Vascular Biology Center and Division of Hematology-Oncology-Transplantation, Department of Medicine, University of Minnesota Medical School, 420 Delaware Street SE, Minneapolis, MN 55455, USA.
Am J Hematol. 2010 Jan;85(1):18-23. doi: 10.1002/ajh.21558.
Altered inflammation signaling within the cerebral vasculature may be an important risk factor for stroke in children with sickle cell anemia (SCA). This study examines how differential expression of NFkappaB/p65 (RelA), KLF2, and other transcription factors may act as switches in inflammation signaling leading to observed differences between non-SCA (NS) African Americans and African Americans with SCA who are either at risk (AR) or not at risk (NAR) of childhood stroke based on occurrence of Circle of Willis disease. Clover/Transfac analysis was used to identify overrepresented transcription factor binding motifs on genes associated with inflammation. Transcription factor binding motifs for the NFkappaB family and RFX1 were overrepresented on inflammation signaling gene set analysis. Variations in protein expression were determined by flow cytometry of blood outgrowth endothelial cells (BOECs) from NS, AR, and NAR donors and Western blots of protein extracts from both unstimulated and TNFalpha/IL1beta-stimulated BOECs. BOECs from patients with SCA had more cytoplasmic-derived RelA compared with NS BOECs. Sickle BOECs also had heightened responses to inflammatory stimuli compared with NS BOECs, as shown by increased nuclear RelA, and intracellular adhesion molecule (ICAM) response to TNFalpha/IL1beta stimulation. Multiple control points in RelA signaling were associated with risk of childhood stroke. The ratio of proinflammatory factor RelA to anti-inflammatory factor KLF2 was greater in BOECs from AR donors than NS donors. Group risk of childhood stroke with SCA was greatest among individuals who exhibited increased expression of proinflammatory transcription factors and decreased expression of transcription factors that suppress inflammation.

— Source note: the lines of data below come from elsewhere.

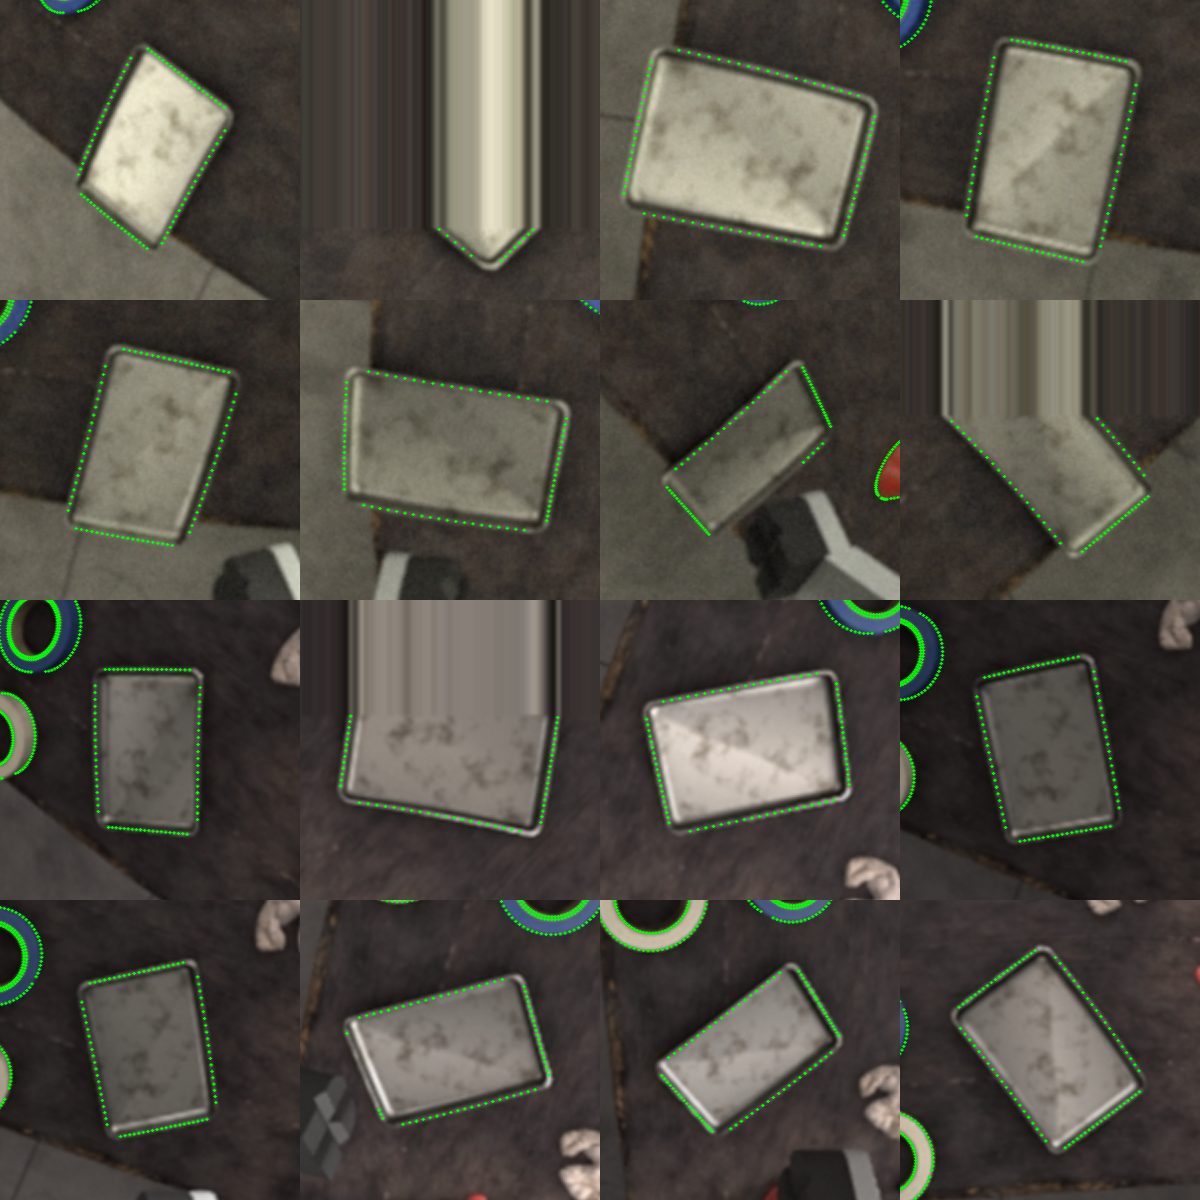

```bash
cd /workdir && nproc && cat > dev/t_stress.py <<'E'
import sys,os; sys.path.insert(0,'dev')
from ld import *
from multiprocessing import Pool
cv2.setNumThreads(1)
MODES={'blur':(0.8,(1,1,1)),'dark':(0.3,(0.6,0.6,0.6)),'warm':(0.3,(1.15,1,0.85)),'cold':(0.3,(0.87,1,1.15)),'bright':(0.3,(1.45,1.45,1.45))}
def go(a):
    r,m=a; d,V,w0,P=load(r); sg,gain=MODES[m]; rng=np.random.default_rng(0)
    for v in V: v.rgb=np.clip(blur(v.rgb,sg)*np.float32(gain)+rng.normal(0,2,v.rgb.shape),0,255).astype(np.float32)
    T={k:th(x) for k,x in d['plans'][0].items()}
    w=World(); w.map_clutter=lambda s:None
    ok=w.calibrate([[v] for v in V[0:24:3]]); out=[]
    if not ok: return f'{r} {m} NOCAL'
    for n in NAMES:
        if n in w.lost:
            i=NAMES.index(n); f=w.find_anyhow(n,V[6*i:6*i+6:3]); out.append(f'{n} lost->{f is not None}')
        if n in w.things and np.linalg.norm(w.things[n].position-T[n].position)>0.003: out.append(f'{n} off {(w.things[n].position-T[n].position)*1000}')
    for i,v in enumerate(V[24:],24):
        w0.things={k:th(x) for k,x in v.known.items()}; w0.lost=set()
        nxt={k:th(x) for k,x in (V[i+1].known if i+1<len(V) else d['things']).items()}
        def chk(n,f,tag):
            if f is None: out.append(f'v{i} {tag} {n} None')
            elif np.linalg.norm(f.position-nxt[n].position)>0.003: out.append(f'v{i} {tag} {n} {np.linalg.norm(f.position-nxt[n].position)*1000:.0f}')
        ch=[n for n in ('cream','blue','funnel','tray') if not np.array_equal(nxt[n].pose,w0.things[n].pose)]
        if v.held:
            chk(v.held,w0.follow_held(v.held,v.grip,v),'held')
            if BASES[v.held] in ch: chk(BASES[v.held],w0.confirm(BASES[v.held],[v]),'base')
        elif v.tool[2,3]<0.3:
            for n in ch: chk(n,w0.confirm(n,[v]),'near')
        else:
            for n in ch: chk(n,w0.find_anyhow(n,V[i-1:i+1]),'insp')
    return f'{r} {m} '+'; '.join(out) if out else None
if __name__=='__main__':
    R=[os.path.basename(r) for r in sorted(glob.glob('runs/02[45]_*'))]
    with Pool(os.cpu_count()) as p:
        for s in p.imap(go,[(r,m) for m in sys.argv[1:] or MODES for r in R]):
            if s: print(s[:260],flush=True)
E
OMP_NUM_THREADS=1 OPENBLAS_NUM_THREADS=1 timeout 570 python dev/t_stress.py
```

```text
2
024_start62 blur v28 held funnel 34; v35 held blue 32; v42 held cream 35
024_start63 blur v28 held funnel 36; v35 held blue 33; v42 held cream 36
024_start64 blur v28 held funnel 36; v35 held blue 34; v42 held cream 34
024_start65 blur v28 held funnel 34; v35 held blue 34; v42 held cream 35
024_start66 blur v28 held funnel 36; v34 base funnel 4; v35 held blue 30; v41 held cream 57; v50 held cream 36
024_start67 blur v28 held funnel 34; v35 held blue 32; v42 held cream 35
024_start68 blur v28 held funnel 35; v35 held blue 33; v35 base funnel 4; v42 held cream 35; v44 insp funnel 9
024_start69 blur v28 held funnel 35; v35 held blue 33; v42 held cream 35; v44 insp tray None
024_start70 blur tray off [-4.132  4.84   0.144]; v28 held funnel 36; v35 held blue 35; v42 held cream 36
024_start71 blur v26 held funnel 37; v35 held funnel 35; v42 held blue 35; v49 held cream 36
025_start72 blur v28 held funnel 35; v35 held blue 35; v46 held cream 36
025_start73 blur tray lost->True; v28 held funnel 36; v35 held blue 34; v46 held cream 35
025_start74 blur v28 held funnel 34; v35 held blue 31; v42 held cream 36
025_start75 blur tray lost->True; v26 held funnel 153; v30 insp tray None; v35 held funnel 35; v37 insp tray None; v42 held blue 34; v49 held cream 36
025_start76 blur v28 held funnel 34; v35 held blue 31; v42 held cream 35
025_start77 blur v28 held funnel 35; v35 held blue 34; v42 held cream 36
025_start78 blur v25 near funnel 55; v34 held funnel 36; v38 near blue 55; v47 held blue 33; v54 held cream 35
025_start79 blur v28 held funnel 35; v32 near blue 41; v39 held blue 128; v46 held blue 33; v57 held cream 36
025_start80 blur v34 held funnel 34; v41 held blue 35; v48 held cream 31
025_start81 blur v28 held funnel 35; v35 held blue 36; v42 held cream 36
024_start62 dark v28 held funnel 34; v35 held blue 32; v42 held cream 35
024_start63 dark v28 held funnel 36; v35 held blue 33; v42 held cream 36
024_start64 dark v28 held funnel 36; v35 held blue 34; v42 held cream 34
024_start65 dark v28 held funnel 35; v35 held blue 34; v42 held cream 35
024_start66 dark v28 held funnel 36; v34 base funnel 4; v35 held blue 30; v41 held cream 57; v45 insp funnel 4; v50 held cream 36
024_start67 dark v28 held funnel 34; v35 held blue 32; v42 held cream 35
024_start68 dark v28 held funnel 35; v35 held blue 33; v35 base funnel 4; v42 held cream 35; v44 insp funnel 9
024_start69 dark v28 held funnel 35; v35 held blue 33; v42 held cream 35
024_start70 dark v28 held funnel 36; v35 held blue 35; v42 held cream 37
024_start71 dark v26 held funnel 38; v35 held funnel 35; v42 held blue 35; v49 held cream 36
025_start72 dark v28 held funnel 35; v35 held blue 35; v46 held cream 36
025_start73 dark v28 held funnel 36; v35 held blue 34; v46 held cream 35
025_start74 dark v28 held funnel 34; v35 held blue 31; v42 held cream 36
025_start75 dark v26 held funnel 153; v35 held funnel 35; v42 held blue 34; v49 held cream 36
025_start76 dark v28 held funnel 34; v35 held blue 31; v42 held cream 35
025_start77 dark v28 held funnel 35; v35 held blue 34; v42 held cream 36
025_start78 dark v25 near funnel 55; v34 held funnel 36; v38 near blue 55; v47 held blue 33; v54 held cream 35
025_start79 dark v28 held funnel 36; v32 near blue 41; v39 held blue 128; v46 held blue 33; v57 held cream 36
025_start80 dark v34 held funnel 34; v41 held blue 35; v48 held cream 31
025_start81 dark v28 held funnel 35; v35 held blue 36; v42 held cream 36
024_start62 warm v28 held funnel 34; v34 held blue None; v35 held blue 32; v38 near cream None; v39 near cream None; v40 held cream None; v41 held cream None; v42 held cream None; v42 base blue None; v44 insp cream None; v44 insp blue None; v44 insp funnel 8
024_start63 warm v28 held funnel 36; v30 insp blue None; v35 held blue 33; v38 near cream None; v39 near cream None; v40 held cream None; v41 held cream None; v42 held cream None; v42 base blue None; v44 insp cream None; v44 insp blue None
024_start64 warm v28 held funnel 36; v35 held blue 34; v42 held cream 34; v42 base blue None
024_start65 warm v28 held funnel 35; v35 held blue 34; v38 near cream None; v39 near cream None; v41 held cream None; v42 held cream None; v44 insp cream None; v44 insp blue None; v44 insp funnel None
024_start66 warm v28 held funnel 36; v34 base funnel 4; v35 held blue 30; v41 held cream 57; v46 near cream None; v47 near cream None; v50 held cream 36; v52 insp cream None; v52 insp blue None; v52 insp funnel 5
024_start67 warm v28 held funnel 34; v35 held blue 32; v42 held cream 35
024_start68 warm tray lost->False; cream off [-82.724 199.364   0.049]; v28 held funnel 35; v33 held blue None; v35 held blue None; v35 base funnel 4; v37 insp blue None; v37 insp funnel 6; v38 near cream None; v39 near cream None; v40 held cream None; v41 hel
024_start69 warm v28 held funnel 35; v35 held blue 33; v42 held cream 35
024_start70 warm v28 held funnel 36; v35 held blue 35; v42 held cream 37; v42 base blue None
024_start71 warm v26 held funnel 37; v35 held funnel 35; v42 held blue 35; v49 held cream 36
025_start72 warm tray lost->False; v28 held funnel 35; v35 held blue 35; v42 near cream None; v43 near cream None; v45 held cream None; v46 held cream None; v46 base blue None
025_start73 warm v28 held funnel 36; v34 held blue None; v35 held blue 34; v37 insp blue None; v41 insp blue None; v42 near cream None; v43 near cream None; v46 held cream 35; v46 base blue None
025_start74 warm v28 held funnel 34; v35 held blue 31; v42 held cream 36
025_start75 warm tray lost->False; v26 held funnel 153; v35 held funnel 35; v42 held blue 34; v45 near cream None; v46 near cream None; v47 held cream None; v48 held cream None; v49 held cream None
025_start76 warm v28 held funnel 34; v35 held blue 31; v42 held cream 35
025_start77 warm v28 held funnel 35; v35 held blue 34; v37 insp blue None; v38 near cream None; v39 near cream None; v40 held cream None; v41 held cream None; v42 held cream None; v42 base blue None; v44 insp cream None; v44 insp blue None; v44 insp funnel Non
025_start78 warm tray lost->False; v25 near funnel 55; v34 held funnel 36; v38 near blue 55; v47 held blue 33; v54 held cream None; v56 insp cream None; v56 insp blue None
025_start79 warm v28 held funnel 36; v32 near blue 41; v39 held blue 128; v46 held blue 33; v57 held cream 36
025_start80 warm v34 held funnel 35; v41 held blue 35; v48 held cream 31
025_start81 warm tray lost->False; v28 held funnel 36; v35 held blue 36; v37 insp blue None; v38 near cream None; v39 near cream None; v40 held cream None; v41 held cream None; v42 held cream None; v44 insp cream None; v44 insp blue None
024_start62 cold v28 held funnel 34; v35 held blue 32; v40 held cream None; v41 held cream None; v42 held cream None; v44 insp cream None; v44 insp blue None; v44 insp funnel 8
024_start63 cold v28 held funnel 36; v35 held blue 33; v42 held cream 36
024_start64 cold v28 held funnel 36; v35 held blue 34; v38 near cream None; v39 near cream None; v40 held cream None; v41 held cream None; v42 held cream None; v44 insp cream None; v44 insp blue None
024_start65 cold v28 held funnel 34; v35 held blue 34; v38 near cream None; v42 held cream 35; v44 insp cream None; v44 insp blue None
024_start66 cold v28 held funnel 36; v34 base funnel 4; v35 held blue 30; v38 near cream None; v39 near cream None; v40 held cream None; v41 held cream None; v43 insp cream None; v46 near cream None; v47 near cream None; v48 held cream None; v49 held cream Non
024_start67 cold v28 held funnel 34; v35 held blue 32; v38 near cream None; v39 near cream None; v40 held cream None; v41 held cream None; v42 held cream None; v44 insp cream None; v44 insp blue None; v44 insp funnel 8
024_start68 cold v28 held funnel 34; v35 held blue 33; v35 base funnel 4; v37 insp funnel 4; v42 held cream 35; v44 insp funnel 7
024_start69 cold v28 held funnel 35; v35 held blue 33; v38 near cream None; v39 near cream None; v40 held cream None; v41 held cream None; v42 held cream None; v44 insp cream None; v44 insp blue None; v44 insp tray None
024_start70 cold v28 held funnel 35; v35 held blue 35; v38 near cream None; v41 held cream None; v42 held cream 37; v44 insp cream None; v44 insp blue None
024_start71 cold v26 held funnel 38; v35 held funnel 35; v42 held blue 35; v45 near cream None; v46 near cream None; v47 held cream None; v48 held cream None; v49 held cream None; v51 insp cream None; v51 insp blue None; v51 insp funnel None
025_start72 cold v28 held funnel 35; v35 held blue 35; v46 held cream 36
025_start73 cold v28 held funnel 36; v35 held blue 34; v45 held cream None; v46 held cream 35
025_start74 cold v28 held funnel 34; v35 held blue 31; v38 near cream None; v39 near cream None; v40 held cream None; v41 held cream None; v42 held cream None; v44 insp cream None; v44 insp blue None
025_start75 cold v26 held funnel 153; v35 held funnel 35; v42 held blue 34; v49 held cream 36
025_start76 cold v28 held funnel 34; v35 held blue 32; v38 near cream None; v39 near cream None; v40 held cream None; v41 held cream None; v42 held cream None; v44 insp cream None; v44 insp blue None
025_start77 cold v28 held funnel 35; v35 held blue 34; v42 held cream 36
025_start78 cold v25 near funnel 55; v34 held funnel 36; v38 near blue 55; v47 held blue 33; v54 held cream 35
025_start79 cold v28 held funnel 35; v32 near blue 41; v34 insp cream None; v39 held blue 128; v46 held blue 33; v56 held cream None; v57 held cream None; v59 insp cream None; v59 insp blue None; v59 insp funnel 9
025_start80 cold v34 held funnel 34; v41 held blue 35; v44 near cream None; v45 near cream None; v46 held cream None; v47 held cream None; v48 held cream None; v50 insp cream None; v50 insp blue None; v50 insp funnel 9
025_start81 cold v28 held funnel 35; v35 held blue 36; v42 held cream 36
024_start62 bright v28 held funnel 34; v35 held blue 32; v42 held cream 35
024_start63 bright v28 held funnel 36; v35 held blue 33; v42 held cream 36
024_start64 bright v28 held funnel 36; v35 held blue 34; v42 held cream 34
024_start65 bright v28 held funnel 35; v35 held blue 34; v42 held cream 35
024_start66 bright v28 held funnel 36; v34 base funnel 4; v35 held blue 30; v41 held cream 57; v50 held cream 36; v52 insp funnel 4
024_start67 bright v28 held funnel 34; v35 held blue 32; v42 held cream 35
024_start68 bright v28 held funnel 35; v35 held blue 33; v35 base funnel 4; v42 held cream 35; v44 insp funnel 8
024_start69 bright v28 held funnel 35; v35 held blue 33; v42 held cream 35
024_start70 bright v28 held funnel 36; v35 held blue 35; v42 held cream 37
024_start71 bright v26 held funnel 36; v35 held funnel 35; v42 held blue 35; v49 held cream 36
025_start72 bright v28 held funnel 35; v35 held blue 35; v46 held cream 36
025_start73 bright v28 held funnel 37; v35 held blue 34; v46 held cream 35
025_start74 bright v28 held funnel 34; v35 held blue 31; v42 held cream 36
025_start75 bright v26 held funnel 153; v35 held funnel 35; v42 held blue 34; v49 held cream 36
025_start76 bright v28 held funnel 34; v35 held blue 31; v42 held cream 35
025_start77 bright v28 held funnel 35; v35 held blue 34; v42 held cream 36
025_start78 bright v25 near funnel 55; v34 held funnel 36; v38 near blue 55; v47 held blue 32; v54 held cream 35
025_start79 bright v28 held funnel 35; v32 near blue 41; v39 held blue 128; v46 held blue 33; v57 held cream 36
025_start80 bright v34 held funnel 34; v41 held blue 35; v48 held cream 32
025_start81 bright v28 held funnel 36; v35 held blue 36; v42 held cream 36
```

脑血管内炎症信号的改变可能是镰状细胞贫血(SCA)儿童中风的一个重要危险因素。本研究探讨了 NFkappaB/p65(RelA)、KLF2 和其他转录因子的差异表达如何作为炎症信号的开关,导致非 SCA(NS)非裔美国人和 SCA 非裔美国人之间观察到的差异,这些 SCA 患者要么存在(AR)要么不存在(NAR)儿童中风风险,这取决于 Willis 环疾病的发生。Clover/Transfac 分析用于识别与炎症相关基因的转录因子结合基序的过度表达。NFkappaB 家族和 RFX1 的转录因子结合基序在炎症信号基因集分析中过度表达。通过来自 NS、AR 和 NAR 供体的血液衍生的内皮细胞(BOEC)的流式细胞术和未刺激和 TNFalpha/IL1beta 刺激的 BOEC 蛋白提取物的 Western blot 确定蛋白表达的变化。与 NS BOEC 相比,SCA 患者的 BOEC 具有更多的细胞质衍生的 RelA。与 NS BOEC 相比,镰状细胞 BOEC 对炎症刺激的反应也更高,表现为核 RelA 增加和细胞内黏附分子(ICAM)对 TNFalpha/IL1beta 刺激的反应增加。RelA 信号的多个控制点与儿童中风的风险相关。来自 AR 供体的 BOEC 中促炎因子 RelA 与抗炎因子 KLF2 的比值大于 NS 供体。SCA 个体中,促炎转录因子表达增加和抑制炎症的转录因子表达减少与儿童中风的群体风险最高。